Obeying the speed limits is kind of an arbitrary thing for most of us anyway. The truth is, most people drive as quickly as they feel safe. The limit may be 25 on Nuuanu Avenue, but if the road is covered in steel plates, as it has been for like a year, very few people will drive 25. And if you live here, you know how slowly people drive to work on weekdays when it rains.
I live in a neighborhood with lots of multi-generational homes, which means lots of cars parked on the street (instead of in carports). And since it’s an old neighborhood, the streets are narrow and there are no sidewalks. Very few people drive 25 through my area because it feels very unsafe. And it is!

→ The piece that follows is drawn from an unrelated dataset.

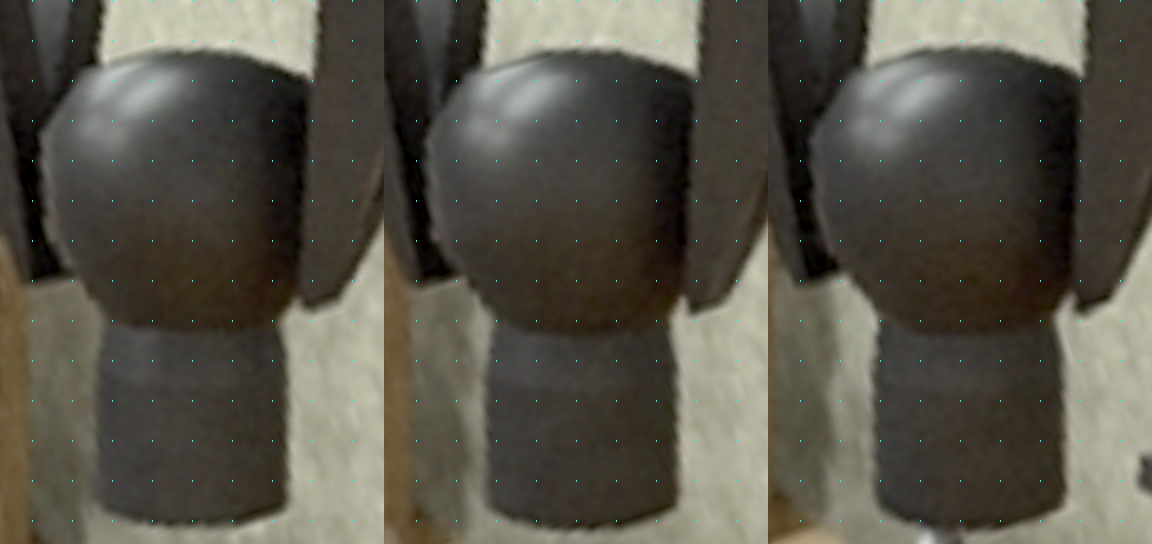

That stretch of freeway between Waipahu and Makakilo, though, is long and straight, and the limit may be 55, but if you drive 55 there, everyone is passing you. Unless it’s at night, in which case you have mixed observations. There are no freeway lights there, or at least there weren’t when I grew up in Waipahu.
This is all to illustrate one point in my thesis: we are generally a people who respects laws, but in many cases, such as when we’re on the road, our behavior and attitudes are goverened by something else.
Okay it’s a few minutes past eleven and I’ve got the typing itch out of my fingers, so it’s time to eat some dried apricots and kiiiiinda think about what I want Saturday to look like. Then it’s early to bed because pea soup.